After the death of our fifth child in utero in December, our family has needed the peace offered by Home in a way we haven't really experienced before.  We have found that the stress of being gone all day is taking a toll on the relationships in the family at a time when the relationships in the family need to offer refuge.  I was reluctant to give up our involvement at school, but knew that God wanted me to put that on the altar. As soon as we did, it was clear that homeschooling was the way forward.

Because our school has been so helpful for all of us, we plan to try to keep up with the curriculum and pace of the school.  This is definitely not how many homeschoolers do school, but the accountability offered by an outside schedule is very helpful for us.  Similarly, a curriculum that provides an already-chosen core offers this mother-who-loves-aspects-of-all-curriculum a solid starting point. 

What this means is that we will have three kids on completely different paths and a squirly preschooler.  I'm ok with that, for now.
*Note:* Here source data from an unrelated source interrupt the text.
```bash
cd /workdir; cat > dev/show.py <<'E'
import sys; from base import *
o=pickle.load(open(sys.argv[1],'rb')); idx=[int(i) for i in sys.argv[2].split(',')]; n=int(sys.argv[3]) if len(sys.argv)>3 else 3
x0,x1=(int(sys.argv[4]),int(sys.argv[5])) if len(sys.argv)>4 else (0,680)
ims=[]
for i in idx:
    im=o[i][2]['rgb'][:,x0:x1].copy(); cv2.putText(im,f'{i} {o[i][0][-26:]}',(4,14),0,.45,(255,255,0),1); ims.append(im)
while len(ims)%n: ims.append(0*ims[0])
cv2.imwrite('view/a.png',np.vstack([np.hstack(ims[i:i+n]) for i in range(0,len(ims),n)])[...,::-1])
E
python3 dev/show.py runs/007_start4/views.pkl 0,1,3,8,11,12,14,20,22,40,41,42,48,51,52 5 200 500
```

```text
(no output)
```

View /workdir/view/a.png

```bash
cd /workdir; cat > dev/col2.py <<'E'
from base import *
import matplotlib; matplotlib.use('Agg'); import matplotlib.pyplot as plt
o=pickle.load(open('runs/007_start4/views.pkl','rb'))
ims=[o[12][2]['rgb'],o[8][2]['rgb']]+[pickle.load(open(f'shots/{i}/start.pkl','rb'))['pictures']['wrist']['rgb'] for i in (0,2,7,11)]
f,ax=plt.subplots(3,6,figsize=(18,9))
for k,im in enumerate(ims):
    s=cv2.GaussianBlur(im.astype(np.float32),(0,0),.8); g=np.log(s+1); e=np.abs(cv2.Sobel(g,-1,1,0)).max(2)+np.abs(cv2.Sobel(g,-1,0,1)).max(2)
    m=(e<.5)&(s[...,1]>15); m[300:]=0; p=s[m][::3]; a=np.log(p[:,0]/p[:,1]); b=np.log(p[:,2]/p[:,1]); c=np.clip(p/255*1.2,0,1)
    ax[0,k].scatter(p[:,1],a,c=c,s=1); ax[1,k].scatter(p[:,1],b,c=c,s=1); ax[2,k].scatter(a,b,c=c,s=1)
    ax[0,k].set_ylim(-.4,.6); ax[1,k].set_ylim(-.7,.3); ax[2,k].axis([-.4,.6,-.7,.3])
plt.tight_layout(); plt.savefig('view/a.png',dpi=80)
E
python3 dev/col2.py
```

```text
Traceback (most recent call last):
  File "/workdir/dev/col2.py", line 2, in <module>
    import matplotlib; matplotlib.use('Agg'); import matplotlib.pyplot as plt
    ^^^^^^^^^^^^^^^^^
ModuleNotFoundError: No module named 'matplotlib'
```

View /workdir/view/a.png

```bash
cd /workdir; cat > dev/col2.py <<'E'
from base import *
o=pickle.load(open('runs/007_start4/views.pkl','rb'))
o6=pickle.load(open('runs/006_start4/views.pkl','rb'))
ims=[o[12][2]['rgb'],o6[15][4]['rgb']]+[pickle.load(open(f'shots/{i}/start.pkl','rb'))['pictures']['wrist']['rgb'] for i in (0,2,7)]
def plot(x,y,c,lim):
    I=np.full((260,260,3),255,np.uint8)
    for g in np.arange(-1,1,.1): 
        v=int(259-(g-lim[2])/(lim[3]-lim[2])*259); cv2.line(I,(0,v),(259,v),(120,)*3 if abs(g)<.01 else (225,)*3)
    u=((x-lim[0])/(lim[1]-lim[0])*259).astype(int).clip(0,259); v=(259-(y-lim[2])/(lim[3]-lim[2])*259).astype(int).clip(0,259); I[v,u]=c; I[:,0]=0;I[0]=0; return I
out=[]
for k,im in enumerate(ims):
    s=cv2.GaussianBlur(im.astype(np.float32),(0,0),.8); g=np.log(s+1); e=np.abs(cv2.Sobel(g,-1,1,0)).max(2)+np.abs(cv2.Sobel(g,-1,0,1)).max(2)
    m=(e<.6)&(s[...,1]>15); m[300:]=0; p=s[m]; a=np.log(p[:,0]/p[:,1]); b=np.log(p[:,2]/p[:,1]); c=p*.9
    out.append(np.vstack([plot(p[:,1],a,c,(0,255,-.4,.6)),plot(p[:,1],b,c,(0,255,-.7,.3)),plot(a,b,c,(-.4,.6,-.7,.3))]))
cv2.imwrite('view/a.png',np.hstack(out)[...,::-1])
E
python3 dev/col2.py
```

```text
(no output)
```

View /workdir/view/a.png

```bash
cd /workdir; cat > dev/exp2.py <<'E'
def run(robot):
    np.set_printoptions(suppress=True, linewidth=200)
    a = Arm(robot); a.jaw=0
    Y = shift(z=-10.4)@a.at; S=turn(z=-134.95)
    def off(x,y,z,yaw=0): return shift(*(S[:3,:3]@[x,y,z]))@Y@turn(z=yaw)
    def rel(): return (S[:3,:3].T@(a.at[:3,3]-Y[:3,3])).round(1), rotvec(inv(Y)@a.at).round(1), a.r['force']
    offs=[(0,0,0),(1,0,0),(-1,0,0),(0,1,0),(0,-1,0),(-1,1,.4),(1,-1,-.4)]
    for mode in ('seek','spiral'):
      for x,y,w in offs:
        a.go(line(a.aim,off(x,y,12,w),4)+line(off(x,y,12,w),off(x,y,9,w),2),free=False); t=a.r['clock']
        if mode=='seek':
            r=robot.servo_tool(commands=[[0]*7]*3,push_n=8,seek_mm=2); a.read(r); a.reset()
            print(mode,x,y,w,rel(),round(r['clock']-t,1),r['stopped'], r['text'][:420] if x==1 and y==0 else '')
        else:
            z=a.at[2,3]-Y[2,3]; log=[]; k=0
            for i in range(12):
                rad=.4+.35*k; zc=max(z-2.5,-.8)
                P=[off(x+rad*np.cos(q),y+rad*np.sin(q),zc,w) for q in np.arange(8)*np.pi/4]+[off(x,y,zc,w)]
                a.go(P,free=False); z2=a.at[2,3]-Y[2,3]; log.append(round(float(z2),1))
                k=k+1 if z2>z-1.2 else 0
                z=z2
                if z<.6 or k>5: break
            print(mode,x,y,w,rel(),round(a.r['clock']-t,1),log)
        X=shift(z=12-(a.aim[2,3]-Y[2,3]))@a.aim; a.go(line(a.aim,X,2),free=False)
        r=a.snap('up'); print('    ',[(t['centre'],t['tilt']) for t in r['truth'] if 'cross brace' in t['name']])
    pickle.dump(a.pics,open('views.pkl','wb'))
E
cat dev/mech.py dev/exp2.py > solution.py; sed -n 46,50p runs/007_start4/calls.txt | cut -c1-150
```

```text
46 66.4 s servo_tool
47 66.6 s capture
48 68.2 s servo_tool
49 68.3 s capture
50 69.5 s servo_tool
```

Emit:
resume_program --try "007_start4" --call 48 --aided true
We'll see how it morphs later in the year.

The 'ish' part of the our tagline comes from the fact that I am not do-or-die about any part of homeschooling.  If something really isn't working for us, we'll re-evaluate and try something else. Our youngest will be at a very non-Classical preschool two or three mornings a week.  The kindergartner will be formally learning reading,  math and handwriting. Whatever she picks up from the others' Bible, Science and so on is fine with me. The eldest (fourth grade) will be almost entirely self-taught with the help of curriculum on video. Again, I'm ok with that. We'll also be incorporating various liturgical celebrations and traditions, circle time, read alouds, memory songs, and tons of art. I'm not sure how much of it would fit into an "ideal" Classical model. Honestly, I don't care.

Schola McStewium
The name of the blog is a little joke that has become a reminder to me to not take things too seriously. "Schola" comes from the name of the classical schools, of course, and "McStewium" is our abbreviated last name, made far more dignified by adding a Latin ending.  I tend to be a perfectionist.  The name of our homeschool is intended to keep us all focused on the big picture, not the fussy details.

I'm excited that we are at this signpost at this stage of our journey.  Our path has been pretty extraordinary so far and I'm confident that it will be a thrilling ride in the future, too.

I'd be grateful if you'd travel along with us for a while. We'd love the company.